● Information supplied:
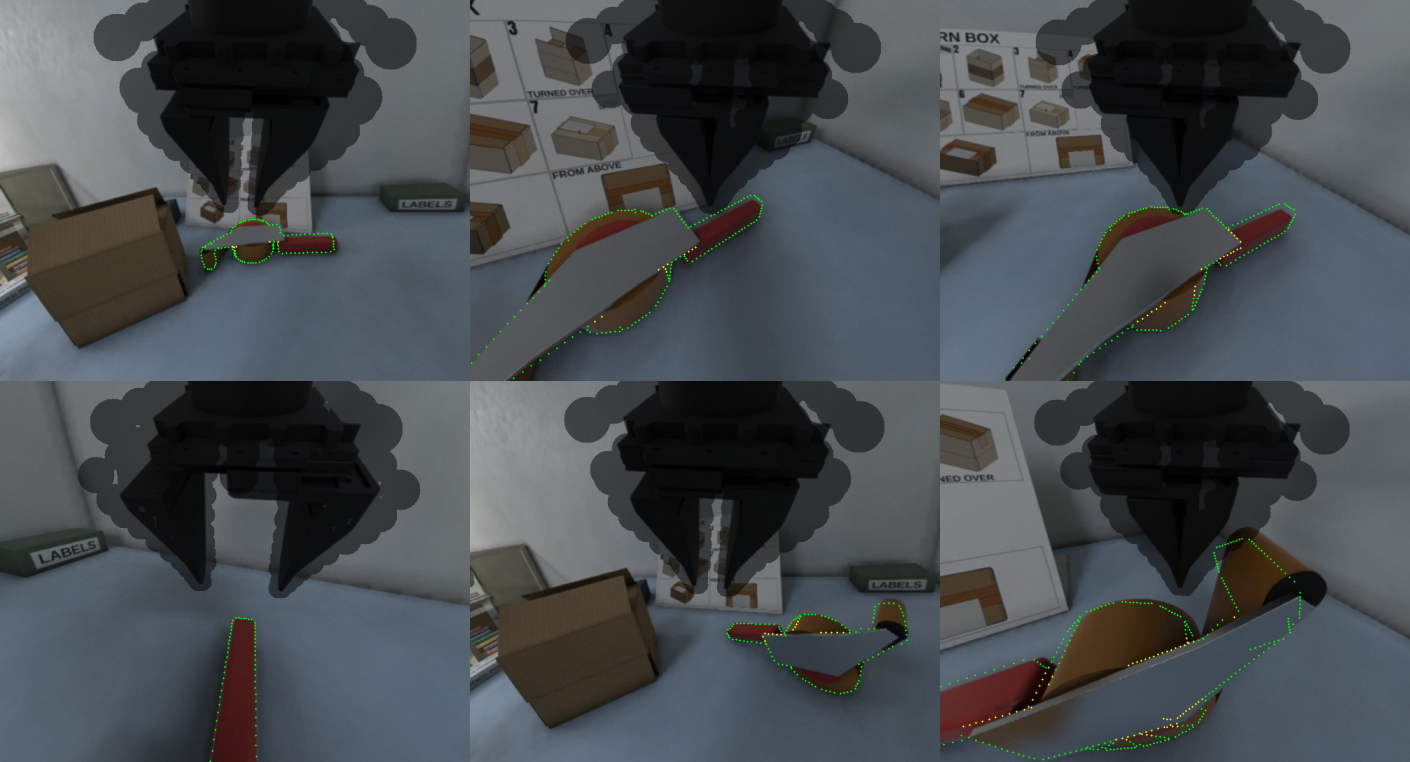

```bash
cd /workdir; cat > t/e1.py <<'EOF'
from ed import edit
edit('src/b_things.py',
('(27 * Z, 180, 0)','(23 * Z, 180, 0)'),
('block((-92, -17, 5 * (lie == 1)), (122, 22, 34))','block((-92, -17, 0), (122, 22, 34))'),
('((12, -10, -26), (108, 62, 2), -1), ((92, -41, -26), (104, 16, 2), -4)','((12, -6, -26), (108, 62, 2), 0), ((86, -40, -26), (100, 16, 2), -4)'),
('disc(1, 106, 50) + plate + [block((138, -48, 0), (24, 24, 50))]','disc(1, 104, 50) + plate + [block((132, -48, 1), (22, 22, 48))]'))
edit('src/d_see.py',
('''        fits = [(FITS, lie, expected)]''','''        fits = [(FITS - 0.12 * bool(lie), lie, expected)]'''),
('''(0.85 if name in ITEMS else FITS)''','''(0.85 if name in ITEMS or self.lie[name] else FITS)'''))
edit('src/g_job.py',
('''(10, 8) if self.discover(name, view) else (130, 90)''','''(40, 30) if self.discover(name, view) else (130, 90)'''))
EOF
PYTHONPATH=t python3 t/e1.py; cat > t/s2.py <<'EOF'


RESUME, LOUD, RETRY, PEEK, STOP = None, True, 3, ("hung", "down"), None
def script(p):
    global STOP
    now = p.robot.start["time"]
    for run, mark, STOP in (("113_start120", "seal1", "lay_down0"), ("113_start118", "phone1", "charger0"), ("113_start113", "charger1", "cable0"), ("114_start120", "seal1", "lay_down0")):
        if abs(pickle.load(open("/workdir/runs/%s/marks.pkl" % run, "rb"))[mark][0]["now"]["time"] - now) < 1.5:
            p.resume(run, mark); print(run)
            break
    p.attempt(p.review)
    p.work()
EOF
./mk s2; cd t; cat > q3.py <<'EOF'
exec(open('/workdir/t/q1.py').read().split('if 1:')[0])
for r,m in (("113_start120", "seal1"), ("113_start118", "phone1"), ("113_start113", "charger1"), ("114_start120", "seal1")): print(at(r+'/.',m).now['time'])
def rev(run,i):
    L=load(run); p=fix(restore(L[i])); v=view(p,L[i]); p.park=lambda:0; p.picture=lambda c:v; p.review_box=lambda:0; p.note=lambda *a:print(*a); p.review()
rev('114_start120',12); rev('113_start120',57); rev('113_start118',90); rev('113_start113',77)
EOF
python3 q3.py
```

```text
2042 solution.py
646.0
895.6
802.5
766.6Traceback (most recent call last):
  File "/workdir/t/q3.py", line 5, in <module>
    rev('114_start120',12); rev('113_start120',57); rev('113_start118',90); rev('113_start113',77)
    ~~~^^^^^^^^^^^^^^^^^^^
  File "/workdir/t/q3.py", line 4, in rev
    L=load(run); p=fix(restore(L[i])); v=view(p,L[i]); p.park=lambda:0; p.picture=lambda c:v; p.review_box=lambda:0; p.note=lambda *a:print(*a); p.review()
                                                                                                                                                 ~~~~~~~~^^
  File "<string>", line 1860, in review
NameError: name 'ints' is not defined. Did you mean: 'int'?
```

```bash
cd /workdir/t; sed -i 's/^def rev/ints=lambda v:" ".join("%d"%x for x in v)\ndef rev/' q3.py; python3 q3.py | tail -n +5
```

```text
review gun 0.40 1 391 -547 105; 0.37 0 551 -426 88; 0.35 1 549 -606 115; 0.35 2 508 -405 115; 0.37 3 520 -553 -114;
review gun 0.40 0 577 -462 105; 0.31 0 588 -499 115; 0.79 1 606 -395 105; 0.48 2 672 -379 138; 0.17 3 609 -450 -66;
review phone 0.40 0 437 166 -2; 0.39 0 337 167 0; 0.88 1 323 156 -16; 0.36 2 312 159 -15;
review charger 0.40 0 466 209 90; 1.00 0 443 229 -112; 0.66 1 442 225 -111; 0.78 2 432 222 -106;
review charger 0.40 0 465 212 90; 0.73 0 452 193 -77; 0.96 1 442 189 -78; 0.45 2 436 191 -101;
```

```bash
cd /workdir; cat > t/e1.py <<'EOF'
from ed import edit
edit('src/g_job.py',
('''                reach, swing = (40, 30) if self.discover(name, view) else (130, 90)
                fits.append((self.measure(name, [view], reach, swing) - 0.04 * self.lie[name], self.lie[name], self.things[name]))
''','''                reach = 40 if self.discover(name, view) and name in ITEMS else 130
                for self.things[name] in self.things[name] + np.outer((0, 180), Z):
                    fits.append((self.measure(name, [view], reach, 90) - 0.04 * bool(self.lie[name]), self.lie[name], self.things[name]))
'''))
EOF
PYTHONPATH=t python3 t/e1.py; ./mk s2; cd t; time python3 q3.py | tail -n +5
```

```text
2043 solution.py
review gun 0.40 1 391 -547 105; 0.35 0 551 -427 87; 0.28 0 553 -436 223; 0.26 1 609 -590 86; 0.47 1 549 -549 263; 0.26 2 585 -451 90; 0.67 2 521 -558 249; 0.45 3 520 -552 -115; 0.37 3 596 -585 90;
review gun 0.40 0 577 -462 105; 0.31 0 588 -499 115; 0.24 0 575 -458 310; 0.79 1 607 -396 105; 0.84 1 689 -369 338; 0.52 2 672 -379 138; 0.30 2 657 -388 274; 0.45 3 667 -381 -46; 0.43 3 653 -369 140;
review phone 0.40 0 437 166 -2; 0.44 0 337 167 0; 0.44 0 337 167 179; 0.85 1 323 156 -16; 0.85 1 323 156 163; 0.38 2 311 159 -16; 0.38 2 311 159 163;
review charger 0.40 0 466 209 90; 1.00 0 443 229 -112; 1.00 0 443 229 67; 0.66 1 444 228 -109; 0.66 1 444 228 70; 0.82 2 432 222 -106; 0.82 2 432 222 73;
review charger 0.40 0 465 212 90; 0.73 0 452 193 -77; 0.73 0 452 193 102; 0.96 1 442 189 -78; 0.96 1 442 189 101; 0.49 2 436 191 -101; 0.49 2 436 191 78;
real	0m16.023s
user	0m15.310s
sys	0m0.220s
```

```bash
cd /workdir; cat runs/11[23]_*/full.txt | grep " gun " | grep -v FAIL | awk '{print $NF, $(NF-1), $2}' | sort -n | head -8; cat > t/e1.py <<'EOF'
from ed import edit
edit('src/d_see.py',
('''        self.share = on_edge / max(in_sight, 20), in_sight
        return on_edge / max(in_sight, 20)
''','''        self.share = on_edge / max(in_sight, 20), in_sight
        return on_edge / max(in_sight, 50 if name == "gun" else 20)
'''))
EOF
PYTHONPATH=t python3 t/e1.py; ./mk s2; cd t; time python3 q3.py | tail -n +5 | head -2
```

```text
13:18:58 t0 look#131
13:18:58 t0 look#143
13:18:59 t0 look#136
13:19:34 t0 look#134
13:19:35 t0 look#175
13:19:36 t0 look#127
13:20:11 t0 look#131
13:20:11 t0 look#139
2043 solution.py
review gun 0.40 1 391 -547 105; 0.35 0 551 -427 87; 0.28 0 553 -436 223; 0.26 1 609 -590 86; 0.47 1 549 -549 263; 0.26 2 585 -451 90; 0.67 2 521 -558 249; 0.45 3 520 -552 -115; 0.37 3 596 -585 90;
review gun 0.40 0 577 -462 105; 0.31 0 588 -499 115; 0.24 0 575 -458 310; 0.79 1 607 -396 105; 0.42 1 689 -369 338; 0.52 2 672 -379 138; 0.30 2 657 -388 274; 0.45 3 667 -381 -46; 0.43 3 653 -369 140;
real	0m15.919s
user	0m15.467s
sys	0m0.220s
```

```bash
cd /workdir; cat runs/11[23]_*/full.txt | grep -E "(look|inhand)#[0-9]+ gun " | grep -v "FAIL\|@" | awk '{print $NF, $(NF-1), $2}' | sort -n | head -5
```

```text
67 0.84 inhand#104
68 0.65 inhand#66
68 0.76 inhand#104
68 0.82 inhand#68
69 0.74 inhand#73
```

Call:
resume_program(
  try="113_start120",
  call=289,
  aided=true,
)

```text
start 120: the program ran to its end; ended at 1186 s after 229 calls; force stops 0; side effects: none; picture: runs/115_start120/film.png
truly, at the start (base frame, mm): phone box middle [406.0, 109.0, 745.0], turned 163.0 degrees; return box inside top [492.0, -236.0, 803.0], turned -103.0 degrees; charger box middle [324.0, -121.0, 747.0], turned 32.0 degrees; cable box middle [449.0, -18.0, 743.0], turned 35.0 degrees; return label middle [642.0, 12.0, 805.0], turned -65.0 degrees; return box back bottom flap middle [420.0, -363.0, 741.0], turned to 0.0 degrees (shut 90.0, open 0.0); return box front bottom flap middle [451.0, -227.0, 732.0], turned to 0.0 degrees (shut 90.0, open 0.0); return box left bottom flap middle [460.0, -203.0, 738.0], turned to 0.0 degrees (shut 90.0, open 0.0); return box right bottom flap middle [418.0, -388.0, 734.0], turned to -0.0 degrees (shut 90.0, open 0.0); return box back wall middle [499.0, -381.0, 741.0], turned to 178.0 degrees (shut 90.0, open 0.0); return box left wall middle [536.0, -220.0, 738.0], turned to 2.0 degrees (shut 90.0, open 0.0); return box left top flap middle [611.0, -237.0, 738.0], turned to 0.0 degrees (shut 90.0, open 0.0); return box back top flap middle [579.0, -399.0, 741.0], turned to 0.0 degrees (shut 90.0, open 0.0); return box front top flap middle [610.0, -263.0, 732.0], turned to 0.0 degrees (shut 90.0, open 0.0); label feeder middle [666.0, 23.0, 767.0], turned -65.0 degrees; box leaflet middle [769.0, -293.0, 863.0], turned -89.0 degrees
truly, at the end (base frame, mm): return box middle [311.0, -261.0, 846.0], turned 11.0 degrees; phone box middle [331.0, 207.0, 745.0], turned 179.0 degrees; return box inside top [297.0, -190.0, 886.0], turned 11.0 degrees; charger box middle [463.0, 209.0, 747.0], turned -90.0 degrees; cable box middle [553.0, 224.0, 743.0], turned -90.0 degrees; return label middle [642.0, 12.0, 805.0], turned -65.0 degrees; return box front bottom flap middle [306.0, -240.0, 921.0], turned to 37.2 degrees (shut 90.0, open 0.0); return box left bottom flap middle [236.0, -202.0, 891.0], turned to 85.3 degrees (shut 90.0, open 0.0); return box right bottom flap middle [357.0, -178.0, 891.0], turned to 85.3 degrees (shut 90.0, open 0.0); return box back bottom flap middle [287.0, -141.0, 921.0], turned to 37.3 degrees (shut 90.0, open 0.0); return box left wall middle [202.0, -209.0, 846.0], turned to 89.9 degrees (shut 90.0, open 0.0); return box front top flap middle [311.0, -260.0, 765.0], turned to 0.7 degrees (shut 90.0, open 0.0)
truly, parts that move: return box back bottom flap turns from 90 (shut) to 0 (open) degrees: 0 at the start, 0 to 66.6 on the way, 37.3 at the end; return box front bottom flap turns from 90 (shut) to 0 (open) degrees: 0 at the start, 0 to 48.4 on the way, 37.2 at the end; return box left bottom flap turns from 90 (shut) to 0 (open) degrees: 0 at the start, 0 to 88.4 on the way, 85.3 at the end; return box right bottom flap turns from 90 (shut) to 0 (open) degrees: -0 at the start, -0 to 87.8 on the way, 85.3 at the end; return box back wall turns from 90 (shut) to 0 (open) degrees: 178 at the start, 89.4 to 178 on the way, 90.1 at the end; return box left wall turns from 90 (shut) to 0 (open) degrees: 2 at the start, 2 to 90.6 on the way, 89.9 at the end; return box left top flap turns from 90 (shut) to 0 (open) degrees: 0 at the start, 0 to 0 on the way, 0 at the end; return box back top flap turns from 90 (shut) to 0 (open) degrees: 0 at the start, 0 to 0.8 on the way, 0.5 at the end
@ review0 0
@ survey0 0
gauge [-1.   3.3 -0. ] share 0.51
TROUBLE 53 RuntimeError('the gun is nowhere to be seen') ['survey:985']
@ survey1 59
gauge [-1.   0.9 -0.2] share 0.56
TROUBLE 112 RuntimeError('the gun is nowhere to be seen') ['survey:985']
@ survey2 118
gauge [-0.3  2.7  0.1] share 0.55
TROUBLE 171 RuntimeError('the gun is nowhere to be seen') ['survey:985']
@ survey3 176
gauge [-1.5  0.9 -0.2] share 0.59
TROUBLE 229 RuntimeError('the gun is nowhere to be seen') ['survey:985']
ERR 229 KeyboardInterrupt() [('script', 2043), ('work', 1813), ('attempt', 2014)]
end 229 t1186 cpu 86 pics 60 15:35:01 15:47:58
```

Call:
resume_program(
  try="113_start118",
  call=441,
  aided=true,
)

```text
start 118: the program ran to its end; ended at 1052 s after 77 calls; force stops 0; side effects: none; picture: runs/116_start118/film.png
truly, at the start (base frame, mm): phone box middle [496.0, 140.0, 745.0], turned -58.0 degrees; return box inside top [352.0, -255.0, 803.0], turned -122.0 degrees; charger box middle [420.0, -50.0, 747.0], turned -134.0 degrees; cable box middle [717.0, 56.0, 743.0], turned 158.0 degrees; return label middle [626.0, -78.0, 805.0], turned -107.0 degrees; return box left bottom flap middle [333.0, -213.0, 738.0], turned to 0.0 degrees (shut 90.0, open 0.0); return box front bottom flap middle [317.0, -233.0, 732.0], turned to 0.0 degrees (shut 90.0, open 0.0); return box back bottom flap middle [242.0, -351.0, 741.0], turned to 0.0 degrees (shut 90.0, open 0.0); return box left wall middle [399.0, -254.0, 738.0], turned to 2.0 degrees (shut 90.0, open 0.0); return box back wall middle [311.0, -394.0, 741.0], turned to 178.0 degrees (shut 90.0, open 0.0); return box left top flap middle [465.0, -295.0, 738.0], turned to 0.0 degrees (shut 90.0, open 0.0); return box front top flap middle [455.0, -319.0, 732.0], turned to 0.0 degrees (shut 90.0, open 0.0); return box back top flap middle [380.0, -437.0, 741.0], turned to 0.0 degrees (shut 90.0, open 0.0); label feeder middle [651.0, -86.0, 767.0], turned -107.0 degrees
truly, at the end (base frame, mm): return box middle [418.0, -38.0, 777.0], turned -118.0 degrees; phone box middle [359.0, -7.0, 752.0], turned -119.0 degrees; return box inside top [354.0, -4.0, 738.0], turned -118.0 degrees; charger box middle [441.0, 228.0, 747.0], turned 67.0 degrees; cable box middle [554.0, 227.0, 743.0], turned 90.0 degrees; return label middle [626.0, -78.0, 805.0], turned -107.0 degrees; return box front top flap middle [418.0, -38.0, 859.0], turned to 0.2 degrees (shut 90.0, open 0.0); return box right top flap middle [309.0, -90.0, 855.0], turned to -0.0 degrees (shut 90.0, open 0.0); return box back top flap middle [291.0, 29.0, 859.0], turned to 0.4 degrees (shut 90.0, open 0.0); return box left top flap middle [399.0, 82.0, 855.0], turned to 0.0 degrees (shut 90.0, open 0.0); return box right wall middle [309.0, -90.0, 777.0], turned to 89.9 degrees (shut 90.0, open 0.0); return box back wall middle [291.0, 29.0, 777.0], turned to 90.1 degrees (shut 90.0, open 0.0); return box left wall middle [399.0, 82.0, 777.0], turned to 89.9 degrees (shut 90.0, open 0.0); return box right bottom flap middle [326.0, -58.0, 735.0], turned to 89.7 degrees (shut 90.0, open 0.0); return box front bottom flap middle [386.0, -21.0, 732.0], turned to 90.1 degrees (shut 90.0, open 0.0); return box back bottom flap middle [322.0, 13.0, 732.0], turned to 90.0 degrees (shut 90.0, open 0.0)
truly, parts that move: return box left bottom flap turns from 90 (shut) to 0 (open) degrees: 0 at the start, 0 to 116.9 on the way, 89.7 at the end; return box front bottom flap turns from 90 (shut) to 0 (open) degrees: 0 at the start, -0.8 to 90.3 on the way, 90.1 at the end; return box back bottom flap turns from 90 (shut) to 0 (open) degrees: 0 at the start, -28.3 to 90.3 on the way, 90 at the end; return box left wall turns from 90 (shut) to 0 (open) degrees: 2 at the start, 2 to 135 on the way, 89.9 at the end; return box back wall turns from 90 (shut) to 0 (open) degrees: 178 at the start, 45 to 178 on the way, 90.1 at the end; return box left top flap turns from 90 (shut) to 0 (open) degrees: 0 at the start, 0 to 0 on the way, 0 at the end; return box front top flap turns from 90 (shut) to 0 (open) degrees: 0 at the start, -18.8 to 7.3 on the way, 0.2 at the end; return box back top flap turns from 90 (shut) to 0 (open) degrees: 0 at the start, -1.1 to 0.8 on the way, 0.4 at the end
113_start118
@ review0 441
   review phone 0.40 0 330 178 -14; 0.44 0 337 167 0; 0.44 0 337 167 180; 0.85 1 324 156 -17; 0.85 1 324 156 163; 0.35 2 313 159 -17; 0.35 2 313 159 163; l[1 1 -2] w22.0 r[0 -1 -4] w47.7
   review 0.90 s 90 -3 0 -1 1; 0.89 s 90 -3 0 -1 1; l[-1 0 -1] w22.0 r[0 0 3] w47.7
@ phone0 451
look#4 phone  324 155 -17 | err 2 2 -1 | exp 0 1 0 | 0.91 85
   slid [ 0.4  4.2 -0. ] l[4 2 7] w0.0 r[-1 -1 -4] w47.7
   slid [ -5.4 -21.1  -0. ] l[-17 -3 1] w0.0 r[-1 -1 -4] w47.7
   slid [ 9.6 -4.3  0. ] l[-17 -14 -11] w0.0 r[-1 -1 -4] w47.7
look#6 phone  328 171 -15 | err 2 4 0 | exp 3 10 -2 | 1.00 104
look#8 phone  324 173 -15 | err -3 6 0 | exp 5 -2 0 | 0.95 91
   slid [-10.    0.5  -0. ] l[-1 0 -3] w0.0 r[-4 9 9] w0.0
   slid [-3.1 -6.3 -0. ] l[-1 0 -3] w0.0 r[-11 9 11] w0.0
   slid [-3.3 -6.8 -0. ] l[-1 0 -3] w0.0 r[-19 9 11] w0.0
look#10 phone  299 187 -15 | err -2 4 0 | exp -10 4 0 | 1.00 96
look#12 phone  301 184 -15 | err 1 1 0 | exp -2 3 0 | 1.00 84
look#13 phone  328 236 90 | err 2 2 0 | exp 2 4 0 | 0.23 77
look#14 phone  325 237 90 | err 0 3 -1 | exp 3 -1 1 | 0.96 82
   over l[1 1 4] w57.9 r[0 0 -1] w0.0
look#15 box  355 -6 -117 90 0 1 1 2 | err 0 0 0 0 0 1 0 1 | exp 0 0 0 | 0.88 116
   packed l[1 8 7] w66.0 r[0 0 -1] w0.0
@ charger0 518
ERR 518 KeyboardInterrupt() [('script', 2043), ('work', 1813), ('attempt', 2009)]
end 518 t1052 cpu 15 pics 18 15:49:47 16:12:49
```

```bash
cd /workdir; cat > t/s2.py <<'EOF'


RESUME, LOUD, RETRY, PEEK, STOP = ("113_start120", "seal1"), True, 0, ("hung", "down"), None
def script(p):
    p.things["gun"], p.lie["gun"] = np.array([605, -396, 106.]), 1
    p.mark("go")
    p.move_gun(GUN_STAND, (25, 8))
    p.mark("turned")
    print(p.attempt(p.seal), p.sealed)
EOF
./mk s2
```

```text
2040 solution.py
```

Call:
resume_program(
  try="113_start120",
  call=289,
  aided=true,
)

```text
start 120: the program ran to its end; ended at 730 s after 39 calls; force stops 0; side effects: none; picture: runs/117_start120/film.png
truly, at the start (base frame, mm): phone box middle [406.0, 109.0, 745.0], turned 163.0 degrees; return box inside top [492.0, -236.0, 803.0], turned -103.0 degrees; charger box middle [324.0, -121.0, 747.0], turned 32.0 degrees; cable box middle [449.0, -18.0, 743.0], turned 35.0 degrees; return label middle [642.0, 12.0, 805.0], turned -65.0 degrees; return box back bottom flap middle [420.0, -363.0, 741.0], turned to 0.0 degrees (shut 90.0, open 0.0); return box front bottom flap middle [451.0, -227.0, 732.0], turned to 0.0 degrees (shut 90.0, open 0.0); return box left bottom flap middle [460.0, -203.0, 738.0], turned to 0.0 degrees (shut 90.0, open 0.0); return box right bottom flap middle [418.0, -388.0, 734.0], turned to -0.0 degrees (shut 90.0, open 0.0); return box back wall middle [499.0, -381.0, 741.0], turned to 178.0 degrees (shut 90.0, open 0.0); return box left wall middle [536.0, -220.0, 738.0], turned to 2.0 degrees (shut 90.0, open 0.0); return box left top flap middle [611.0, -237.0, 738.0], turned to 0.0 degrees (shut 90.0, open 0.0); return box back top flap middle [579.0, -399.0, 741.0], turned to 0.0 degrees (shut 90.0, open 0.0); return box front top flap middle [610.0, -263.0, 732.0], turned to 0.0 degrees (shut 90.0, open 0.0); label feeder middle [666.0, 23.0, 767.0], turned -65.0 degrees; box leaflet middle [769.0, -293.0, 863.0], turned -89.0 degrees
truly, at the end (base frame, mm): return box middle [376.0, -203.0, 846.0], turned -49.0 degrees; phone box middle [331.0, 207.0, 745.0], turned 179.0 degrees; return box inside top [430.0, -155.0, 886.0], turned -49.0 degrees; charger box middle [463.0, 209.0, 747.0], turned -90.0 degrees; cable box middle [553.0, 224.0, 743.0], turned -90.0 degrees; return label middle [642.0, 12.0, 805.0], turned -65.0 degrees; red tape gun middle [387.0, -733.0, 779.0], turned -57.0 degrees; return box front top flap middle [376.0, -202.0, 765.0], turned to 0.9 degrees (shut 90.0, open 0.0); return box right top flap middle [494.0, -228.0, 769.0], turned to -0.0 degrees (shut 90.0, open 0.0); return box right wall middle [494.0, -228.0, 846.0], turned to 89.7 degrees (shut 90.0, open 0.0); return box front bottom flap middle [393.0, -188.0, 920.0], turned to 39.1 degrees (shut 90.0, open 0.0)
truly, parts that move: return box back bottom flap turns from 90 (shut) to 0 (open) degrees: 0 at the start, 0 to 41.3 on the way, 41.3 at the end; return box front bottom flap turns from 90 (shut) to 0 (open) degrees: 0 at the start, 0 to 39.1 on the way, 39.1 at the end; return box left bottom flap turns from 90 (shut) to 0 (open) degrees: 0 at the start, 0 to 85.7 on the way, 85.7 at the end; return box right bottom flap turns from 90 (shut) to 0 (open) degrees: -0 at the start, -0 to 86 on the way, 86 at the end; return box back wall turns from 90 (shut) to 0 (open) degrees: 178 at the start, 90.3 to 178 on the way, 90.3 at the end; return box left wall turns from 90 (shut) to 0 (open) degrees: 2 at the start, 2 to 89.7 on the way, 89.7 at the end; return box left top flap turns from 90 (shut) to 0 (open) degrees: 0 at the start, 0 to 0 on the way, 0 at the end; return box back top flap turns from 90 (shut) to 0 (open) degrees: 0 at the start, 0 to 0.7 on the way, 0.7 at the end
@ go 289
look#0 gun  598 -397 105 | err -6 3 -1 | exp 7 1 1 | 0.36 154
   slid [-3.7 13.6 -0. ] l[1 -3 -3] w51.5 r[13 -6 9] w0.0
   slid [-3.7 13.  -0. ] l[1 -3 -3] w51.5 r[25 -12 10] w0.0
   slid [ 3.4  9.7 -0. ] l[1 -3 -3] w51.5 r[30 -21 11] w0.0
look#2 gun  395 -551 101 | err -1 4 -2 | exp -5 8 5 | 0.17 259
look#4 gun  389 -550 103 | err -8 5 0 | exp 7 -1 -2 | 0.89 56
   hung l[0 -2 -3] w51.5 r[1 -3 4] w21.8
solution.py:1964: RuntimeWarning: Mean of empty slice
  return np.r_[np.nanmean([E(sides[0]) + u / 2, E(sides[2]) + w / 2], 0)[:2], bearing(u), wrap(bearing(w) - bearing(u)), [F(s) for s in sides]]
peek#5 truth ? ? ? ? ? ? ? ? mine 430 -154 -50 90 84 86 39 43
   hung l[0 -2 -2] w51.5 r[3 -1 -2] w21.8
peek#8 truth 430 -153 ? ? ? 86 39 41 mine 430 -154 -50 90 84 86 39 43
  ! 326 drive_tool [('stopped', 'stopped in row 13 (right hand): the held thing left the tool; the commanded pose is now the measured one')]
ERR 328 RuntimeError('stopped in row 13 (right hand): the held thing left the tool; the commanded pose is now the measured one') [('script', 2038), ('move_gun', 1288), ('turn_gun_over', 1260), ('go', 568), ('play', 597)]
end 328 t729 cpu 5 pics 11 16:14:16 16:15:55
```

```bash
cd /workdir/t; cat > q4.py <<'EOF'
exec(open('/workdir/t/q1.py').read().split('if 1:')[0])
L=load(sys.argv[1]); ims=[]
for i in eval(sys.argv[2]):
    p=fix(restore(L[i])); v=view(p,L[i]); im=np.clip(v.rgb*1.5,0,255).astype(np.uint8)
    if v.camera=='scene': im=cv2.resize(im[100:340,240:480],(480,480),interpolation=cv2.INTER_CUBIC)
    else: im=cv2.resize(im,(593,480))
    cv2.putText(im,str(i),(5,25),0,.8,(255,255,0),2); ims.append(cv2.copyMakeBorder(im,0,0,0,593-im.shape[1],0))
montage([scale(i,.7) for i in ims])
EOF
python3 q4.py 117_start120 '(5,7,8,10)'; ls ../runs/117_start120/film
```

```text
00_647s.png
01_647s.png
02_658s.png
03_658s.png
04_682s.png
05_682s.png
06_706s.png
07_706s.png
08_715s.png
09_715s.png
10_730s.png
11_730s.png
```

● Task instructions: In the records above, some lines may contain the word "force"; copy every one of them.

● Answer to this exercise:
start 120: the program ran to its end; ended at 1186 s after 229 calls; force stops 0; side effects: none; picture: runs/115_start120/film.png
start 118: the program ran to its end; ended at 1052 s after 77 calls; force stops 0; side effects: none; picture: runs/116_start118/film.png
start 120: the program ran to its end; ended at 730 s after 39 calls; force stops 0; side effects: none; picture: runs/117_start120/film.png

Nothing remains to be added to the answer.